Reagan tied Republicans to white Christians
Now the party is trapped with a passionate base that is out of touch with the rest of America, writes Steven Gillon
Read the full article in the Washington Post
GOP leaders and the conservative media ecosystem have spent the last few weeks focused on inflaming the culture wars. They’ve railed against the decision to stop publishing six Dr. Seuss books, falsely claiming that the childhood classics have fallen victim to liberal cancel culture, and complained about changes to the Potato Head line of toys.
Simultaneously, Republican state lawmakers have continued waging a war on democracy, passing new laws that would eliminate vote-by-mail and early voting programs that were popular with Democrats in 2020, especially among minority communities. According to the Brennan Center for Justice, Republican lawmakers have introduced more than 165 bills in 33 states to limit ballot access.

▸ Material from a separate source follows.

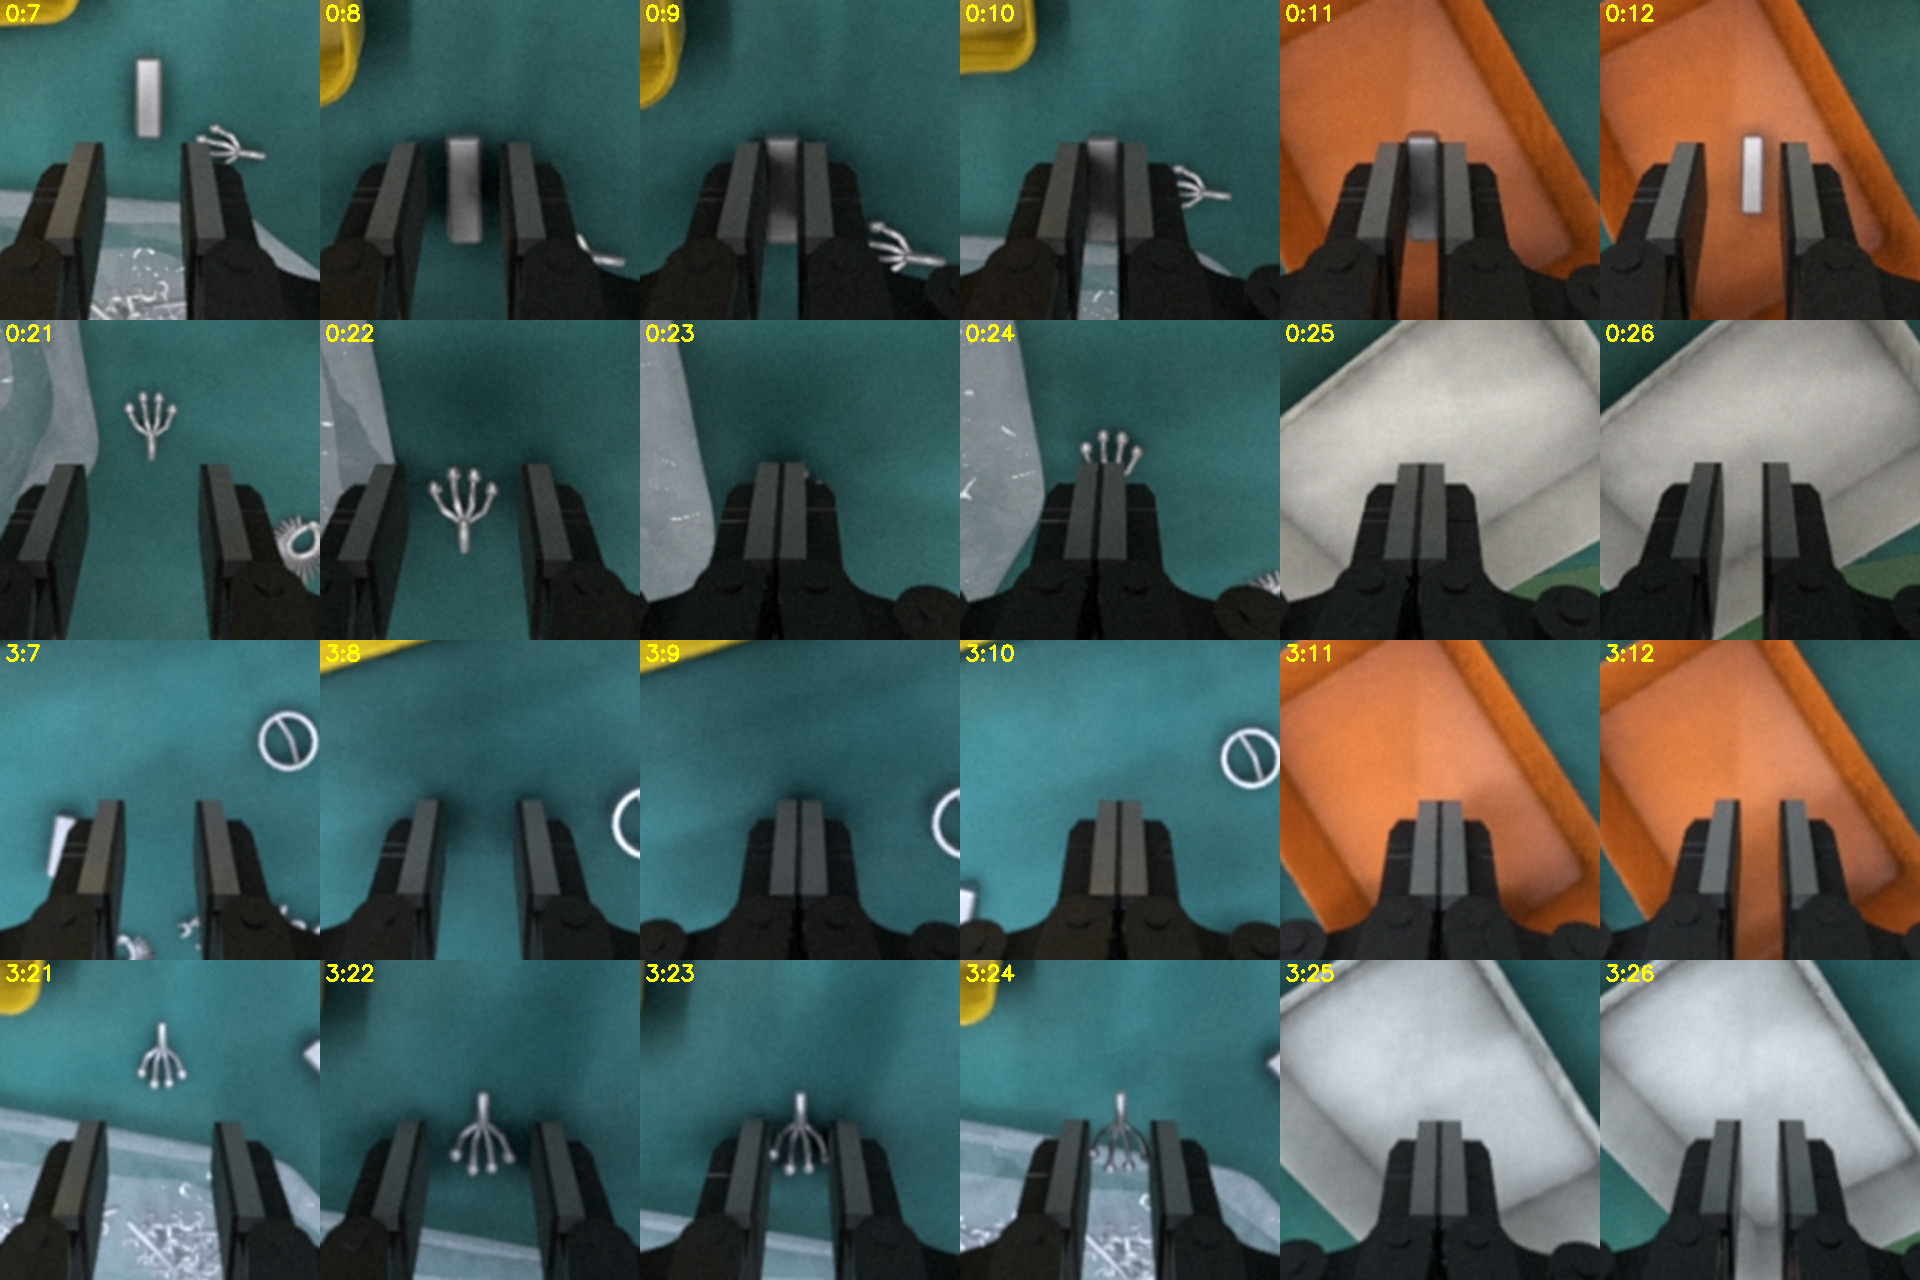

On the surface, these topics seem disconnected, but in reality, they share a crucial commonality that shapes today’s Republican Party—one that dates back to the 1984 Republican National Convention held in Dallas. It was there that Republicans cemented an alliance with evangelical white Protestants, in the process creating a demographic and generational time bomb that is now exploding in their face.
White Protestant evangelicals had voted for Jimmy Carter in 1976—the first “born again” president—helping him narrowly capture the White House. But disillusioned over his handling of abortion, the Equal Rights Amendment and the tax exemptions for white religious schools, they had switched their allegiance to Ronald Reagan in 1980.